Within living memory, astronomers knew of exactly one planetary system: our own. The notion that other stars hosted planets was reasonable but unproven. Then, in 1995, Michel Mayor and Didier Queloz announced 51 Pegasi b — a Jupiter-mass planet whipping around its star in just over four days, a configuration so at odds with theory that it forced a rewrite of how planetary systems were thought to form. The discovery won a Nobel Prize and opened a field that has not slowed since. NASA's catalogue has now passed 6,000 confirmed exoplanets, with thousands more candidates awaiting confirmation. What makes the number remarkable is that almost none of these worlds have ever been seen directly. A planet is a faint object pinned beside a vastly brighter one; finding it is an exercise in inference.

The Doppler wobble

Mayor and Queloz used the radial velocity method. A planet and its star both orbit their common centre of mass, so the star traces a small reflex motion, and as it moves toward and away from us its spectral lines shift slightly blueward then redward.
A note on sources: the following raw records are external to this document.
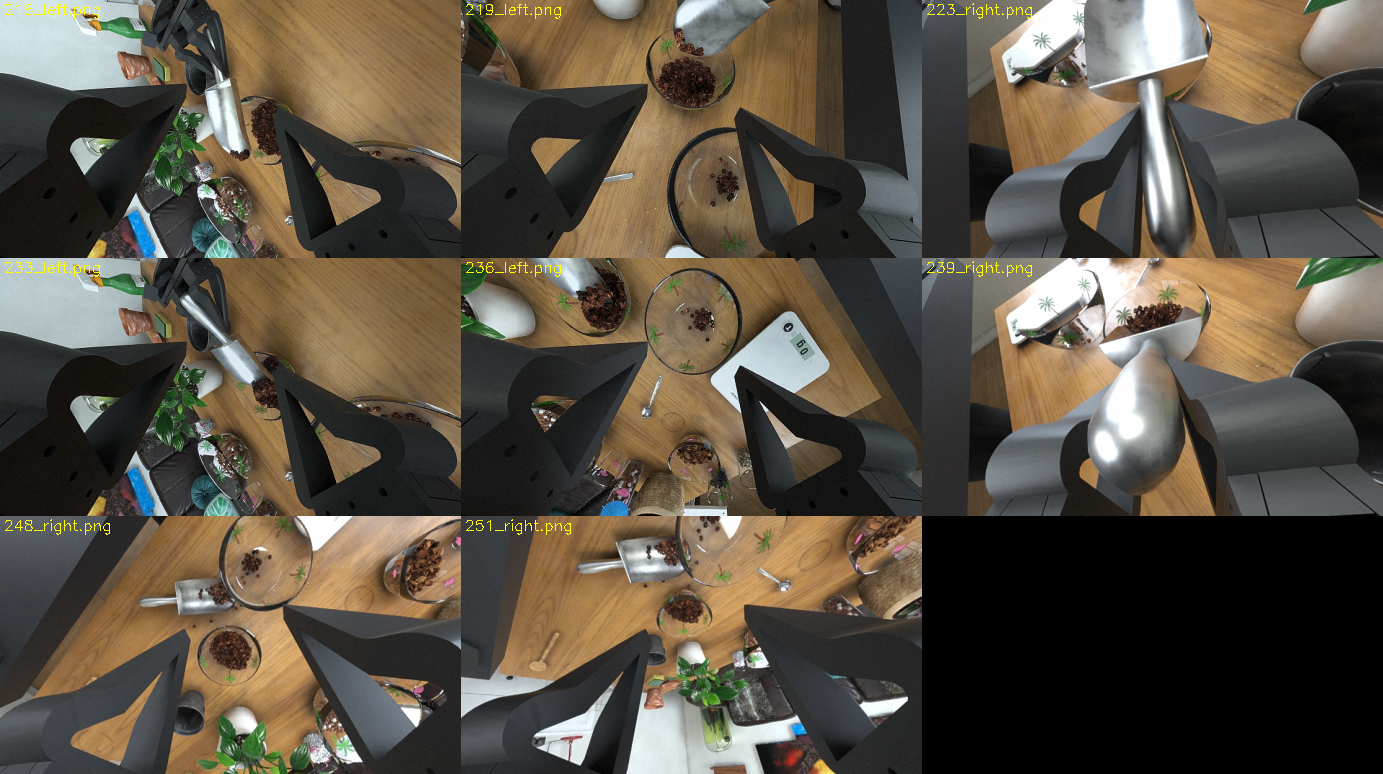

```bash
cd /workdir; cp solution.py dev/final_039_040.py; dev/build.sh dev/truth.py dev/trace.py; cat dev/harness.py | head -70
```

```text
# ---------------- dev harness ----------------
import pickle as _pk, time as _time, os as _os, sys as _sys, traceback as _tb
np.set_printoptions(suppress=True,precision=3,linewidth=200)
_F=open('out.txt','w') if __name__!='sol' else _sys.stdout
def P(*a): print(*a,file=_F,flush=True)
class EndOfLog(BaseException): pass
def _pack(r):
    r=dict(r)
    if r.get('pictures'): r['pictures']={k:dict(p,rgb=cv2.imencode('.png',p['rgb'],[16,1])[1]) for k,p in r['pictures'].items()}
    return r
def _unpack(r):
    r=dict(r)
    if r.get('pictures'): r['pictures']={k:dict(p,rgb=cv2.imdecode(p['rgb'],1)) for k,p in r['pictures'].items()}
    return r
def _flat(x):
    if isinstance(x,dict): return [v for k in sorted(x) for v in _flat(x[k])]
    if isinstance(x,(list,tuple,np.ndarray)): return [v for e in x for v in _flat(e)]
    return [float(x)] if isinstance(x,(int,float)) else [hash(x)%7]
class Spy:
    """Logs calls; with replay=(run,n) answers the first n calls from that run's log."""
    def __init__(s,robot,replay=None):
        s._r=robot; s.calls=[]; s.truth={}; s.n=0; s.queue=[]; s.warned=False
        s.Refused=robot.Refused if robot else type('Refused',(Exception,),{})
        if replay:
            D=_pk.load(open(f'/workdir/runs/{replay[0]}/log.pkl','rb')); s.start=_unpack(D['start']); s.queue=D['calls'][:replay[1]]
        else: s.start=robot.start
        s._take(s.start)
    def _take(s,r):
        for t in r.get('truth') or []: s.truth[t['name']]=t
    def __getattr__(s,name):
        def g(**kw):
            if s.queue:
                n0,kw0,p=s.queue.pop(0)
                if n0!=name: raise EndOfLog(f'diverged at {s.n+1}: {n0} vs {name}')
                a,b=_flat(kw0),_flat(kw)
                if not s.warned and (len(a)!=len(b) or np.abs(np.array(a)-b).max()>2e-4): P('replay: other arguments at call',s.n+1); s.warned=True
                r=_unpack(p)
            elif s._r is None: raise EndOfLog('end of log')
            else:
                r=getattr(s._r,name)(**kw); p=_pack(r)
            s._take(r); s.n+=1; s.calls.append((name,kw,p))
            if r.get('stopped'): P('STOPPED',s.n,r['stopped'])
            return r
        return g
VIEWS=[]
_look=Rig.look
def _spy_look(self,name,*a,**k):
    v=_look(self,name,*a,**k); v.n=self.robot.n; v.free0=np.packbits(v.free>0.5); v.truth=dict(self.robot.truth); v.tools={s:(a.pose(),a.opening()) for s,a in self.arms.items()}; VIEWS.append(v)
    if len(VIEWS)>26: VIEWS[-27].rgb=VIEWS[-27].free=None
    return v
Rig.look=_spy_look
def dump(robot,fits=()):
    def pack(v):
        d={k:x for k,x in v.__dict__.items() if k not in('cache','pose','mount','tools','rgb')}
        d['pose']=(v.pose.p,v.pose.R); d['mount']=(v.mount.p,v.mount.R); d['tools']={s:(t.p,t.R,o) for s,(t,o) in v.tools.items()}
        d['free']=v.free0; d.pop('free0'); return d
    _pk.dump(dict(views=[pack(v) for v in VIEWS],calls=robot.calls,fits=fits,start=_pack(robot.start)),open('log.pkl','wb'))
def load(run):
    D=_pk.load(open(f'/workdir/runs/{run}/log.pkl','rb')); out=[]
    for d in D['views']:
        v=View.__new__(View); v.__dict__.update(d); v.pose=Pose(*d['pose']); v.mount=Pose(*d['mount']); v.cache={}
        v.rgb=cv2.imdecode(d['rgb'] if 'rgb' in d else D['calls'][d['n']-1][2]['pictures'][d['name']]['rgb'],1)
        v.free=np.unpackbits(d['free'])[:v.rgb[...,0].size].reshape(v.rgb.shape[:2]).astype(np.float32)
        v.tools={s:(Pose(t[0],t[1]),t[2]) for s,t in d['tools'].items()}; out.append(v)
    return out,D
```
Measuring that periodic Doppler shift — in the best modern instruments, to a precision of around a metre per second — reveals the planet's orbital period and a lower bound on its mass. It found the first exoplanets and remains essential for confirming candidates today.

The transit revolution

The technique that turned a trickle into a flood is photometric. When a planet's orbit happens to be edge-on to our line of sight, it occults a fraction of the star's light once per orbit; the depth of that dip gives the planet's radius, and its spacing gives the orbital period. NASA's Kepler mission, which stared at a single patch of sky for years, demonstrated statistically that planets outnumber stars in the galaxy. It alone delivered more than a thousand confirmed planets — a dozen of them less than twice Earth's size and orbiting in their stars' habitable zones — and revealed populations theory had not anticipated, including abundant super-Earths and sub-Neptunes and a curious scarcity of planets at intermediate sizes now called the radius valley. The TESS mission has since extended the survey across nearly the whole sky, prioritising bright, nearby stars whose planets are the easiest to study further.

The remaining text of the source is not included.